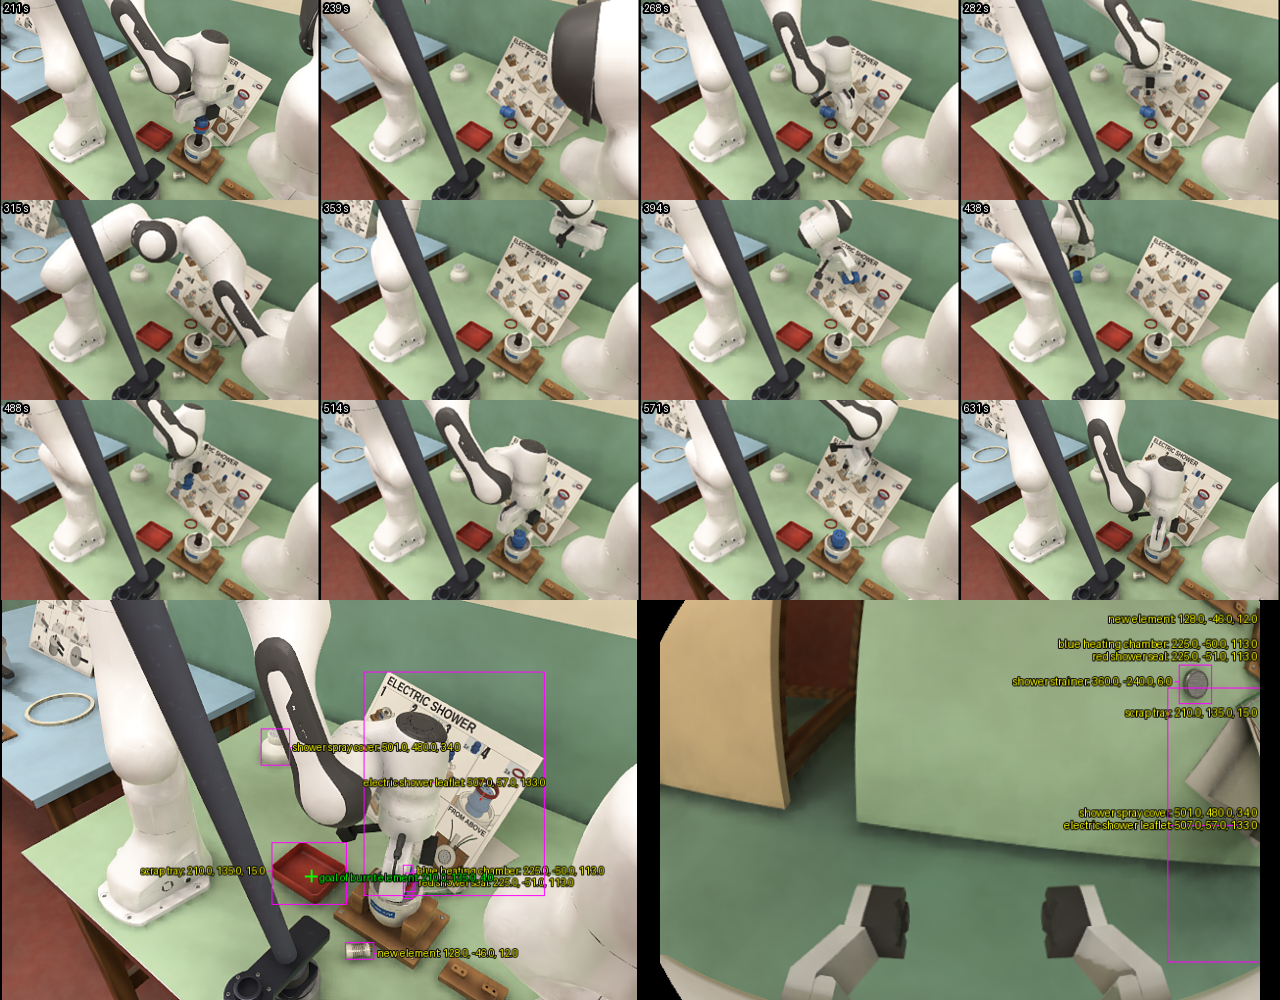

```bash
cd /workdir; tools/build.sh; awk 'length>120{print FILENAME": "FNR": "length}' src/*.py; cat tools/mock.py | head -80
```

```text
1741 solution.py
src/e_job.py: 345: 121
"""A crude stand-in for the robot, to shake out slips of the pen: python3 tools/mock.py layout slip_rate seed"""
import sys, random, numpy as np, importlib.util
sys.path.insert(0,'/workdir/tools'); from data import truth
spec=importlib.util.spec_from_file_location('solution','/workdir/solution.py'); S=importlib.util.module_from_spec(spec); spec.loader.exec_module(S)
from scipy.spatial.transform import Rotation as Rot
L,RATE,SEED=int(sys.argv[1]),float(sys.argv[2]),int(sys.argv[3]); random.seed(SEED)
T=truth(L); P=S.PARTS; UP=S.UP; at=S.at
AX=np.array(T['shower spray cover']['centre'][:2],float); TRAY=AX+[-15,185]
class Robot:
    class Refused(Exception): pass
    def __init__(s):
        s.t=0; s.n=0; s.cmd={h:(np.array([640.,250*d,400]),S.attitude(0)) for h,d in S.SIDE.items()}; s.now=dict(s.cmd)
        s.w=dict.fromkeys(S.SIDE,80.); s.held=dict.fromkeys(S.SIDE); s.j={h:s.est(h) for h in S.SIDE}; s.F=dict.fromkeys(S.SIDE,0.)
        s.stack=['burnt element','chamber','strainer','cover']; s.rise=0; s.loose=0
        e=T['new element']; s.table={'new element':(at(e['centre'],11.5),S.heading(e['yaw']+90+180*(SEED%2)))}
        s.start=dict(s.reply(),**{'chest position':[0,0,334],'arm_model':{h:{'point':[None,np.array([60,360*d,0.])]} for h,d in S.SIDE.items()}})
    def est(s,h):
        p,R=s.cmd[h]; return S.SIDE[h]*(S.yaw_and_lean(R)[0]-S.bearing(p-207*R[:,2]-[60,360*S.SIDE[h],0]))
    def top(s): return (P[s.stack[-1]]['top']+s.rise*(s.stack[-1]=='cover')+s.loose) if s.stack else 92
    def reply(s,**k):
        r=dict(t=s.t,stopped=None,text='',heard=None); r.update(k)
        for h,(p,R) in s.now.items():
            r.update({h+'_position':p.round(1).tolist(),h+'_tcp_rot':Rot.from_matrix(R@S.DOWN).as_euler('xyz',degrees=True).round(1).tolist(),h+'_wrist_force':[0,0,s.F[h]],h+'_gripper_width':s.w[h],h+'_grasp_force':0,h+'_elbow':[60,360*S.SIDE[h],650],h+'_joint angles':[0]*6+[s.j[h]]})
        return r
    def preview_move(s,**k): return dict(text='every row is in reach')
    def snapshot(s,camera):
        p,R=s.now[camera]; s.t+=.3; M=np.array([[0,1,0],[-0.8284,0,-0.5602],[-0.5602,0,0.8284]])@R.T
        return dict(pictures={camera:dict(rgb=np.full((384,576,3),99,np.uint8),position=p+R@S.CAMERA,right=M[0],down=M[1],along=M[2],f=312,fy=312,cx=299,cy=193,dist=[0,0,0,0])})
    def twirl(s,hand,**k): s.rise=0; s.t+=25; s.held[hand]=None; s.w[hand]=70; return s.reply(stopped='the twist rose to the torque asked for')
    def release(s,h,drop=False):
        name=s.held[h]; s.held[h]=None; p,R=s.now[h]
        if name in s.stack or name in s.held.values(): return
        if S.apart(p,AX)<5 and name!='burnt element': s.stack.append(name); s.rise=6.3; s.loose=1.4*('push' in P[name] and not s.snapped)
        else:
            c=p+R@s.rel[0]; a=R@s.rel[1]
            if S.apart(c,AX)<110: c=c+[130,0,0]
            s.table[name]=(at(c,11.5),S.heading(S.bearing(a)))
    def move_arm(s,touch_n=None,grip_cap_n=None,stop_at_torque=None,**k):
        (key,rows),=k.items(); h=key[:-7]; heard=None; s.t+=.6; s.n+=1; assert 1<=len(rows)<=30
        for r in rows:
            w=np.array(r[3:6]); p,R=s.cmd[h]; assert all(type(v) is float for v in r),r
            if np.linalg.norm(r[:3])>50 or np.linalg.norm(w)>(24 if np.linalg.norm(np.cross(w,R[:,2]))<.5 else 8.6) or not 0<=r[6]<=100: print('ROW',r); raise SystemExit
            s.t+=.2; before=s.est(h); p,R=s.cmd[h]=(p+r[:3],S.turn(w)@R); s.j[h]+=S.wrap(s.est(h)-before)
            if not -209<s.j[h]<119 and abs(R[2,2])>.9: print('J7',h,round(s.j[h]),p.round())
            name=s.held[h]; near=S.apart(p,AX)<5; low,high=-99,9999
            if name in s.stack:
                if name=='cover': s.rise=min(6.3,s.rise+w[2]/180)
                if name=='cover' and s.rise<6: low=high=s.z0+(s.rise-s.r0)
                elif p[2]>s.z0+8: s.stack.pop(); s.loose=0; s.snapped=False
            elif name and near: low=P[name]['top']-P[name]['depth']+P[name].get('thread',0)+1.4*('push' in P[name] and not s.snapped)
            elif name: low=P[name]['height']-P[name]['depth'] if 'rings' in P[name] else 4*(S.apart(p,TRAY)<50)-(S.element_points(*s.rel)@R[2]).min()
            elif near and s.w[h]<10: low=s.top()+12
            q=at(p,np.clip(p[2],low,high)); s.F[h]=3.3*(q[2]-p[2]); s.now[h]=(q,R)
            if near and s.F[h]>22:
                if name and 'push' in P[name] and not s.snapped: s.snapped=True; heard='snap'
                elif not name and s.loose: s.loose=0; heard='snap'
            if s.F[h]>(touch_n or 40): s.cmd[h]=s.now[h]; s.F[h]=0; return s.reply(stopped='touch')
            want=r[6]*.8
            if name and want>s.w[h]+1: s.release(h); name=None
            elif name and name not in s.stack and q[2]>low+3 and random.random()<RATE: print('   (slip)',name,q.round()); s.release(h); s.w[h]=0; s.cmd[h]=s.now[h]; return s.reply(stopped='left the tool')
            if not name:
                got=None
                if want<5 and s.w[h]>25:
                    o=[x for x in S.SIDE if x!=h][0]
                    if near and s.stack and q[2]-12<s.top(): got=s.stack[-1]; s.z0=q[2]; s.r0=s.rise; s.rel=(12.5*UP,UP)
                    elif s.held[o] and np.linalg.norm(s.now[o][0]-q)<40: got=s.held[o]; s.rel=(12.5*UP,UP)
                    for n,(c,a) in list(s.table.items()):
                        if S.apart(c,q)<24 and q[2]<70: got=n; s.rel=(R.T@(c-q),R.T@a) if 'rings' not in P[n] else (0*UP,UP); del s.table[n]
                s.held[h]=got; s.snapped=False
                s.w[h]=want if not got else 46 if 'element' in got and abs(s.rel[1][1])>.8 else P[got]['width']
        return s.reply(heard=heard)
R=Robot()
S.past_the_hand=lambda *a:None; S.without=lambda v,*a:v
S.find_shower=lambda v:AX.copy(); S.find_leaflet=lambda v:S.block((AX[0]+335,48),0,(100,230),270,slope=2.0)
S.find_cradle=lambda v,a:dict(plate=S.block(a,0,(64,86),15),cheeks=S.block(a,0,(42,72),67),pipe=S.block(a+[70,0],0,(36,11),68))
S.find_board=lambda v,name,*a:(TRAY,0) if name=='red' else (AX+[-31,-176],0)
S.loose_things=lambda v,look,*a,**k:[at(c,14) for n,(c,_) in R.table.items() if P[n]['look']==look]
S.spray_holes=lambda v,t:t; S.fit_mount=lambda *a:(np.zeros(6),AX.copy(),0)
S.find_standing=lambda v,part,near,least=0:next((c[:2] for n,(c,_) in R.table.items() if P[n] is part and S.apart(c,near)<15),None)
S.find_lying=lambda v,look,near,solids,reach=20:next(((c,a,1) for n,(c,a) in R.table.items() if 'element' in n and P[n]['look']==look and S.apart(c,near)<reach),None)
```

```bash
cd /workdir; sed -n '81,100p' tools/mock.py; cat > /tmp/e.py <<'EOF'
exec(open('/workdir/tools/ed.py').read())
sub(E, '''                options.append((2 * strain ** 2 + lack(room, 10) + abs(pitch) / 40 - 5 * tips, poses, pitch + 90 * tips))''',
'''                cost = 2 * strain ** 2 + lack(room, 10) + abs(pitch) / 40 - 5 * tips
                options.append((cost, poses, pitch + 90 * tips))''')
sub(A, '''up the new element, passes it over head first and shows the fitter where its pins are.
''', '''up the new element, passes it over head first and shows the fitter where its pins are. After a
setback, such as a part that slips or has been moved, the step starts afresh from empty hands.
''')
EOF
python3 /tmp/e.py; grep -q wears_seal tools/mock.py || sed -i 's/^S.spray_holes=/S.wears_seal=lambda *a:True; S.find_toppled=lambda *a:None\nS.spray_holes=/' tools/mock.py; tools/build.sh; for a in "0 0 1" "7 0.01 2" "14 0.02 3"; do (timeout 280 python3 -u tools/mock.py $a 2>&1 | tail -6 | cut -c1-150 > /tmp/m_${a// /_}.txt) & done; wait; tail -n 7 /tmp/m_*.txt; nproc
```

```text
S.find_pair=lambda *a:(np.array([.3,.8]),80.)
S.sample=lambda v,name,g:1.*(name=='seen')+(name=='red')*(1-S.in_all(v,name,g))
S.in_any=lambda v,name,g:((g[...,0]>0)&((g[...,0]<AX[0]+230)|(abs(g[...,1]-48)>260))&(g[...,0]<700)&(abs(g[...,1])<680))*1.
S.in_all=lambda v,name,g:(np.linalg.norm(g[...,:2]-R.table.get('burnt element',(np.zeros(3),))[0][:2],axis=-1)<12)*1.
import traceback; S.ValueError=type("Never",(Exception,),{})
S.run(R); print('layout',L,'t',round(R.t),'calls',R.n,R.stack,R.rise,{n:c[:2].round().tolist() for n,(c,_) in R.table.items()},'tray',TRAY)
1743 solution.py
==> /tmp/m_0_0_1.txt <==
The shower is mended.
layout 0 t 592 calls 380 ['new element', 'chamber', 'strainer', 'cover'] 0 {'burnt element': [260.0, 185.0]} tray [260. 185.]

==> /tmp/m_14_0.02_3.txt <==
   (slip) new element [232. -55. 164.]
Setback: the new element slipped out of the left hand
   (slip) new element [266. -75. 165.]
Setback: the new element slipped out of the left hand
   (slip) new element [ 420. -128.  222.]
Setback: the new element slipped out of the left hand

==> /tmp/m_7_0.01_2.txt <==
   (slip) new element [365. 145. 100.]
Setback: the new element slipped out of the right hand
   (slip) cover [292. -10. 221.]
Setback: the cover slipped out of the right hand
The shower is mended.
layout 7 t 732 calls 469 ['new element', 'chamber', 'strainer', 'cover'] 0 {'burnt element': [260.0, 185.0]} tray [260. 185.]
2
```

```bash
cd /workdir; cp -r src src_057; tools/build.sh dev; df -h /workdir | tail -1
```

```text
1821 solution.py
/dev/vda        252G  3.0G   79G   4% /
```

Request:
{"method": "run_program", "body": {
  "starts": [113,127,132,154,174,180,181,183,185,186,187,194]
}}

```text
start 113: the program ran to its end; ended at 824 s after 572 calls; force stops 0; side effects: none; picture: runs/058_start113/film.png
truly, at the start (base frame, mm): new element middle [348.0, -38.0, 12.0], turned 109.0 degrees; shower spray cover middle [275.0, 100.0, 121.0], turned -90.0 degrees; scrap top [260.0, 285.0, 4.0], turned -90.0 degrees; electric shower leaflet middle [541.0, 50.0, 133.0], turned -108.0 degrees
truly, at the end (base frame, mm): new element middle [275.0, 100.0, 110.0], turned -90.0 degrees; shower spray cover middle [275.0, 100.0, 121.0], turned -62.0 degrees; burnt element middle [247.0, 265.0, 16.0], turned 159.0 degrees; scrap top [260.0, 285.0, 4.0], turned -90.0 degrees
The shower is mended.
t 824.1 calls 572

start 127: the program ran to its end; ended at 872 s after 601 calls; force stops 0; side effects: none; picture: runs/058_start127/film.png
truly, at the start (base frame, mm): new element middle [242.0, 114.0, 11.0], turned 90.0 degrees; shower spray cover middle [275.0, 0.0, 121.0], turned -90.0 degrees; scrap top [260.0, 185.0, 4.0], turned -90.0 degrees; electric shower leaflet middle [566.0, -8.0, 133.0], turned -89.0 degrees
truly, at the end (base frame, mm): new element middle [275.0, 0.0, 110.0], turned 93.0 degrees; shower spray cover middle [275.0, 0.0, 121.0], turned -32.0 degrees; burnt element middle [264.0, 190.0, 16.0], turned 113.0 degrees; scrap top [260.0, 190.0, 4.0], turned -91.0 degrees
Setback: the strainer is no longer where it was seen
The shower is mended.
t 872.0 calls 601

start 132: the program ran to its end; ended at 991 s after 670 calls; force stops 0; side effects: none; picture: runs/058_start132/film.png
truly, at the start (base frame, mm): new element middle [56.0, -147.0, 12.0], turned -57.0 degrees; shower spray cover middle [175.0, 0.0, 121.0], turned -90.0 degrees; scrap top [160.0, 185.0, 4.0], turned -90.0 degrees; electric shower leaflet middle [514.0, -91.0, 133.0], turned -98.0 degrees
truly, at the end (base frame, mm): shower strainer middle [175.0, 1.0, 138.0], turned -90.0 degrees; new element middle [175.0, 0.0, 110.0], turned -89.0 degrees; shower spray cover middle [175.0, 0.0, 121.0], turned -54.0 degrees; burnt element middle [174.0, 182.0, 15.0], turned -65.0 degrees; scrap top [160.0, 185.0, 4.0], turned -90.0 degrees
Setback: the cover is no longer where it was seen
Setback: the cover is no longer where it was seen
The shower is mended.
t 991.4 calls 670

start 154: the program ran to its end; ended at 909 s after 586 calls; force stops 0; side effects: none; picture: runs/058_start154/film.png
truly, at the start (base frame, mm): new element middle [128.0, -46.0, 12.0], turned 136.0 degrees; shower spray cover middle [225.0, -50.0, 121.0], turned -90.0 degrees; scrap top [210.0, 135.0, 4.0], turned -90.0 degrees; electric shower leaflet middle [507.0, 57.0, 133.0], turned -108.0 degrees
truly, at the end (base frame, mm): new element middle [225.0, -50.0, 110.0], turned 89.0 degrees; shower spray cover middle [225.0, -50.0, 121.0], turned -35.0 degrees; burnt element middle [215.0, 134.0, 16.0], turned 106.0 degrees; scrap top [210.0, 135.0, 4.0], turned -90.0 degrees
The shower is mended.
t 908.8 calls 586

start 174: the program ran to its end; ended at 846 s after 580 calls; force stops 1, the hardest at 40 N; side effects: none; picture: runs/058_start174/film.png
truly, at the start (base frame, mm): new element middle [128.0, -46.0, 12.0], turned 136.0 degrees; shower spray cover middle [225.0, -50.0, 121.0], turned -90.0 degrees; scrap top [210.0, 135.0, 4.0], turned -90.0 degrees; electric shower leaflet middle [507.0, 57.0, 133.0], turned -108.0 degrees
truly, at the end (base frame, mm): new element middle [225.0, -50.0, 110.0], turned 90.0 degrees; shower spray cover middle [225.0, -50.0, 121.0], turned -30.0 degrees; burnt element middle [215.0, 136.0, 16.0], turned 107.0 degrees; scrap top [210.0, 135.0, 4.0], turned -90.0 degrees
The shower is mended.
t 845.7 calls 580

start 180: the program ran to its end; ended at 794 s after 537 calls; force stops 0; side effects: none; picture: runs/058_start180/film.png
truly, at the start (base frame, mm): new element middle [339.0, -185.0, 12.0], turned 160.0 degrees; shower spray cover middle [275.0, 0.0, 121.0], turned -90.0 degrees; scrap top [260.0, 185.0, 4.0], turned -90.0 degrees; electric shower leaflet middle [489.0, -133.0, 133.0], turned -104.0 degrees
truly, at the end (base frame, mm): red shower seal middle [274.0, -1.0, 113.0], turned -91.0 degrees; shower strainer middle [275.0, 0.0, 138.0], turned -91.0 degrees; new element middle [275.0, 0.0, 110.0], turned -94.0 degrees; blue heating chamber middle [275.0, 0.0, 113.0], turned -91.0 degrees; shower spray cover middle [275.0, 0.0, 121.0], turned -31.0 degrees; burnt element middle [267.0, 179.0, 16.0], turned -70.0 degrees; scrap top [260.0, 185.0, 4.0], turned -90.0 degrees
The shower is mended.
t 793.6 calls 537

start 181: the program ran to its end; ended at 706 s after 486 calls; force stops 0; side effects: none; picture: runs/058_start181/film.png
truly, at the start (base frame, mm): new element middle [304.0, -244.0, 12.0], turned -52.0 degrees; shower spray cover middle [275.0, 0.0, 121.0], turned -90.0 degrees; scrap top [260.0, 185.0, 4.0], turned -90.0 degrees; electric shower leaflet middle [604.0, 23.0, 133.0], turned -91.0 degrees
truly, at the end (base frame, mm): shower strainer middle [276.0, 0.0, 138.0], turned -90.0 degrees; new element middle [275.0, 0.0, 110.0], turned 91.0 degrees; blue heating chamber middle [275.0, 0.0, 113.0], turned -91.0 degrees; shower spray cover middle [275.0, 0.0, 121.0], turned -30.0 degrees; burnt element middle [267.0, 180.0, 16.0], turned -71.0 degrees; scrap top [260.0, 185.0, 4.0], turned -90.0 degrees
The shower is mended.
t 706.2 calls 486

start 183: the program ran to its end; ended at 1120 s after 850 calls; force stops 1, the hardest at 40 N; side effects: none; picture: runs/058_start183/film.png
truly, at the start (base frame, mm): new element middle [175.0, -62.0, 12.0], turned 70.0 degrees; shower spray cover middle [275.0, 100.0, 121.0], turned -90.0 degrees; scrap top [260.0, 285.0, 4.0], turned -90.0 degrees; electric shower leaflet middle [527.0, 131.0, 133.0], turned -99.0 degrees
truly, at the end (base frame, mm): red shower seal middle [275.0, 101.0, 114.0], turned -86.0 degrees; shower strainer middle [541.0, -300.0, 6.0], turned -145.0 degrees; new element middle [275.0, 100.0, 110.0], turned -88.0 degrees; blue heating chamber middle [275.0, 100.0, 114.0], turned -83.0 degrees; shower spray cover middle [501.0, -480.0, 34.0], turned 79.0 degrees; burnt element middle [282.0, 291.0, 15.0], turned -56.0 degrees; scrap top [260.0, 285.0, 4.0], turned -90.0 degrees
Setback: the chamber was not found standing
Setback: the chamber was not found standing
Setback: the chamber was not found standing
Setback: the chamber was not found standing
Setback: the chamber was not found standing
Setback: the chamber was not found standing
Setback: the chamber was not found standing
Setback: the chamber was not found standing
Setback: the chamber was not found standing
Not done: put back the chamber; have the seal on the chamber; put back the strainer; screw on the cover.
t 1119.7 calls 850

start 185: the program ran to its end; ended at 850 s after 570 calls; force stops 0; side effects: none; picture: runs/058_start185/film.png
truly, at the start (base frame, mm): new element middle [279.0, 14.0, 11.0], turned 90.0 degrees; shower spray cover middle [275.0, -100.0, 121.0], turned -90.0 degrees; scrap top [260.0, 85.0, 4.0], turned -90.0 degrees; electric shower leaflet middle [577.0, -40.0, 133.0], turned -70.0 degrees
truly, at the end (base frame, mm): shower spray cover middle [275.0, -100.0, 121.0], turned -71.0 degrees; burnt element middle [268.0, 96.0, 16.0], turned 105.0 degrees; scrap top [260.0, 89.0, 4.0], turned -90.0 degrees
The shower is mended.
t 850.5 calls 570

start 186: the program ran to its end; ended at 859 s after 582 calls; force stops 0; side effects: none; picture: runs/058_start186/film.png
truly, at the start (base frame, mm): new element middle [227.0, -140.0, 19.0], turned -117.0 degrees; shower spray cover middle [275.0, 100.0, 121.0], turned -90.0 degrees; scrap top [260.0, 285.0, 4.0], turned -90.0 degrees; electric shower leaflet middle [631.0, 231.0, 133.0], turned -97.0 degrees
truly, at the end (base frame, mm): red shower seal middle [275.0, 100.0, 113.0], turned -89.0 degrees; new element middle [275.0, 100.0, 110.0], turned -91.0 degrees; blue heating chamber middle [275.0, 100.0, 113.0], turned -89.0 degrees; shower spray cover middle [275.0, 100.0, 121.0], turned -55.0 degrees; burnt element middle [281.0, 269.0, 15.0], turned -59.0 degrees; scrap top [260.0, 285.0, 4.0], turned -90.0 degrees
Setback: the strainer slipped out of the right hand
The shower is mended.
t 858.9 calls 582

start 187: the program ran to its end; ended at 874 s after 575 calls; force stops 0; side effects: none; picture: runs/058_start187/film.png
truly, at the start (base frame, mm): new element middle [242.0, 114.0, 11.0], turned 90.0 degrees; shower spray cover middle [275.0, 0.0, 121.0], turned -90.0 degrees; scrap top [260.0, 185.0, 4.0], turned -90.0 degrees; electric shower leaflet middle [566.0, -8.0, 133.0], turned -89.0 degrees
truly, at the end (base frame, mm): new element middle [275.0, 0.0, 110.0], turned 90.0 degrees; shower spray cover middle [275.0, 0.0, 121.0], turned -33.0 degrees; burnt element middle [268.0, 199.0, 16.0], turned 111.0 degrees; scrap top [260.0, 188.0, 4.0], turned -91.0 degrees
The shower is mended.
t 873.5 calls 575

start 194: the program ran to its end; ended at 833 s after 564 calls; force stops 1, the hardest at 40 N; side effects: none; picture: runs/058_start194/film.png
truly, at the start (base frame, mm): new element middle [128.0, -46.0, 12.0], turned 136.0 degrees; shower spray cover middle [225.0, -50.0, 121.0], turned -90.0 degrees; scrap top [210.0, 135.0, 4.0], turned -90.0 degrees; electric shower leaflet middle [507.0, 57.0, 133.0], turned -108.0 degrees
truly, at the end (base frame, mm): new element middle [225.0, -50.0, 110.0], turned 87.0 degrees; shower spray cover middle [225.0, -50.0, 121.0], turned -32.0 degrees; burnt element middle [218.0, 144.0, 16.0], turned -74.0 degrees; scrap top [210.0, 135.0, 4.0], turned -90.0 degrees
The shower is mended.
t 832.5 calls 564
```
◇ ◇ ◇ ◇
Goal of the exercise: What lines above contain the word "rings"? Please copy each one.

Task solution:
            elif name: low=P[name]['height']-P[name]['depth'] if 'rings' in P[name] else 4*(S.apart(p,TRAY)<50)-(S.element_points(*s.rel)@R[2]).min()
                        if S.apart(c,q)<24 and q[2]<70: got=n; s.rel=(R.T@(c-q),R.T@a) if 'rings' not in P[n] else (0*UP,UP); del s.table[n]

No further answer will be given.